Patel M R, Kuntz K M, Klufas R A, Kim D, Kramer J, Polak J F, Skillman J J, Whittemore A D, Edelman R R, Kent K C
Department of Radiology, Beth Israel Hospital, Boston, MA 02215, USA.
Stroke. 1995 Oct;26(10):1753-8. doi: 10.1161/01.str.26.10.1753.
Noninvasive studies are used with increasing frequency to assess the carotid bifurcation before endarterectomy. Therefore, assessment of their diagnostic accuracies is essential for appropriate patient management. We prospectively evaluate two noninvasive tests, magnetic resonance angiography (MRA) and duplex ultrasonography (DU), as potential replacements for contrast arteriography (CA).

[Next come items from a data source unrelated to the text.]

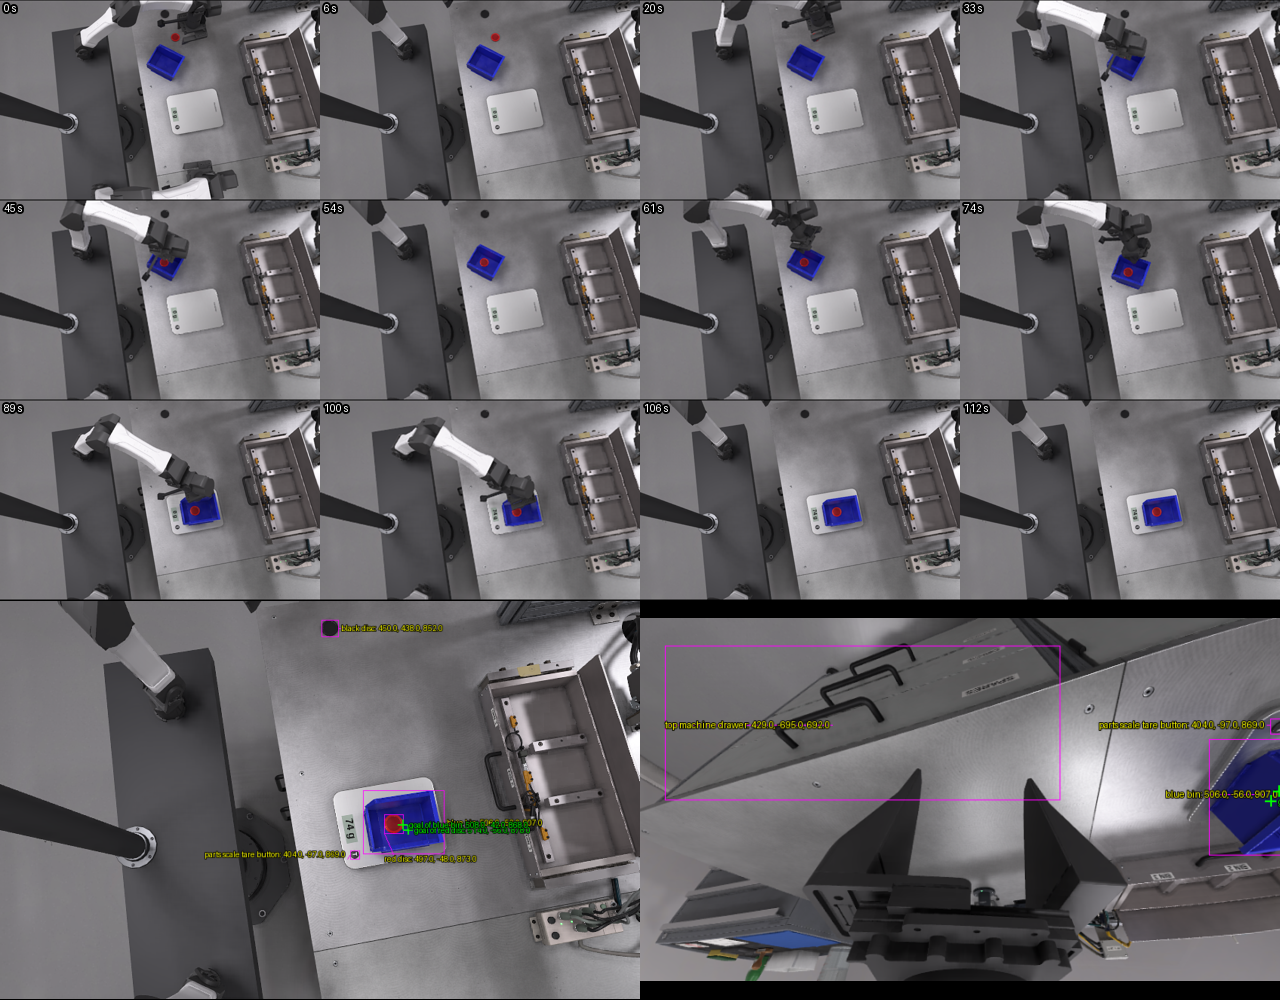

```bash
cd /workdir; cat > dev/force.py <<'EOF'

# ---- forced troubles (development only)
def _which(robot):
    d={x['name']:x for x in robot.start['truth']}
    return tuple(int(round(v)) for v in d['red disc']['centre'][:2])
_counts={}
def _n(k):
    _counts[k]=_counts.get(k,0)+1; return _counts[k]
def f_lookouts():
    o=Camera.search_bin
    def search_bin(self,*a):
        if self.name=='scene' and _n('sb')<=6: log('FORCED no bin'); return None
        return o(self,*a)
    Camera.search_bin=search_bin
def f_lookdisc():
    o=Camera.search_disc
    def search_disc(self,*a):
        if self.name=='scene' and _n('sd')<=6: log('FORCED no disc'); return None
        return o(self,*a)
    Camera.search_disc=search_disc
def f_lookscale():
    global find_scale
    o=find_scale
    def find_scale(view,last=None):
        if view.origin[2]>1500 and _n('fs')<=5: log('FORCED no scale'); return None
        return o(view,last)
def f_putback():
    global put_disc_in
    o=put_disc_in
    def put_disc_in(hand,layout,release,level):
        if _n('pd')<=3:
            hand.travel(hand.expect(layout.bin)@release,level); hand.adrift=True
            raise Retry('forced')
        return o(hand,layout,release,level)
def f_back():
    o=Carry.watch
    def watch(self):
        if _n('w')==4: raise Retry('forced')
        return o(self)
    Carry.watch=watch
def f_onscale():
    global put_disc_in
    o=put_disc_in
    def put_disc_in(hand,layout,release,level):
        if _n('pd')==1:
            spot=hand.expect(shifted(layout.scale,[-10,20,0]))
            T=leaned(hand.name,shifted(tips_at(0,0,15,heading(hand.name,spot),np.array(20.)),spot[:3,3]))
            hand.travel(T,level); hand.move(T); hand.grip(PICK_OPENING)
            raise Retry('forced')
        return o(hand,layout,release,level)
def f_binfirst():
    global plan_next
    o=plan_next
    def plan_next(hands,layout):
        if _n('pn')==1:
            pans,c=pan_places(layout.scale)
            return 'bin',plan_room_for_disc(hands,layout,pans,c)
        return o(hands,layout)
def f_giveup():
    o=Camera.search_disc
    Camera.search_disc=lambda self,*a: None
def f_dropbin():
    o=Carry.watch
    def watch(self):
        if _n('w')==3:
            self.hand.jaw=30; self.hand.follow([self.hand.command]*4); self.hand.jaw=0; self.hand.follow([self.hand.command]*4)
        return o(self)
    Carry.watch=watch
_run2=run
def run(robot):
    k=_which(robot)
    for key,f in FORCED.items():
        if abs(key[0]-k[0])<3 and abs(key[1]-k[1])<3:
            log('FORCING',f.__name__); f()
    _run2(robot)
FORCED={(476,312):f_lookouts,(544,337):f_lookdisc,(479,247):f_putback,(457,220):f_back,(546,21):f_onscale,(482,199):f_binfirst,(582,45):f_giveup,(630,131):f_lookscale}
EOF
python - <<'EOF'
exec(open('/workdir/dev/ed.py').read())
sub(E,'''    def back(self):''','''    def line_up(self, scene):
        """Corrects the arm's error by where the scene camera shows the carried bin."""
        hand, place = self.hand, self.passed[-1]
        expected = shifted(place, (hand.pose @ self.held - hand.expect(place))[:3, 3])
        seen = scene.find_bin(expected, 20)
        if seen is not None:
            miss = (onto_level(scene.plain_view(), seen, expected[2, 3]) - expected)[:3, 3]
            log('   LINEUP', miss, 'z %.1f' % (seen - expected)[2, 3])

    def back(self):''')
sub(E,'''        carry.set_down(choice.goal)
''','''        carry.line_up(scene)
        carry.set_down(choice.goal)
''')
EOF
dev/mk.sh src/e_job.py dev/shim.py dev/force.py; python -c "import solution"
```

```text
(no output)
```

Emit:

A blinded comparison of three-dimensional time-of-flight (TOF) MRA, two-dimensional TOF MRA, and DU in 176 arteries was performed. CA was used as the standard of comparison.
Three-dimensional TOF MRA had a sensitivity of 94%, a specificity of 85%, and an accuracy of 88% for the identification of 70% to 99% stenosis; two-dimensional TOF MRA had a sensitivity and specificity that were approximately 10% lower than those of three-dimensional TOF MRA. DU resulted in a sensitivity of 94%, a specificity of 83%, and an accuracy of 86%. Combining data from three-dimensional TOF MRA and DU, allowing for CA only for disparate results, yielded a sensitivity of 100%, a specificity of 91%, and an accuracy of 94% among concordant noninvasive tests, with CA required in 16% of arteries. MRA accurately differentiated 17 carotid occlusions from 16 high-grade (90% to 99%) stenoses, whereas with DU two patent arteries were identified as occluded and one occluded artery was identified as patent.
Three-dimensional TOF MRA is the most accurate noninvasive test. Combined use of MRA and DU results in a marked increase in accuracy to a level that obviates the need for CA in a majority of patients.
在动脉内膜切除术之前,非侵入性研究越来越频繁地用于评估颈动脉分叉处。因此,评估其诊断准确性对于恰当的患者管理至关重要。我们前瞻性地评估两种非侵入性检查,即磁共振血管造影(MRA)和双功超声检查(DU),作为对比动脉造影(CA)的潜在替代方法。
对176条动脉进行了三维时间飞跃(TOF)MRA、二维TOF MRA和DU的盲法比较。CA用作比较标准。
三维TOF MRA对识别70%至99%狭窄的敏感性为94%,特异性为85%,准确性为88%;二维TOF MRA的敏感性和特异性比三维TOF MRA低约10%。DU的敏感性为94%,特异性为83%,准确性为86%。将三维TOF MRA和DU的数据合并,仅对不一致的结果进行CA检查,在一致的非侵入性检查中,敏感性为100%,特异性为91%,准确性为94%,16%的动脉需要进行CA检查。MRA准确地区分了17例颈动脉闭塞与16例高度(90%至99%)狭窄,而DU将两条通畅的动脉误诊为闭塞,将一条闭塞的动脉误诊为通畅。
三维TOF MRA是最准确的非侵入性检查。联合使用MRA和DU可使准确性显著提高,达到在大多数患者中无需进行CA检查的水平。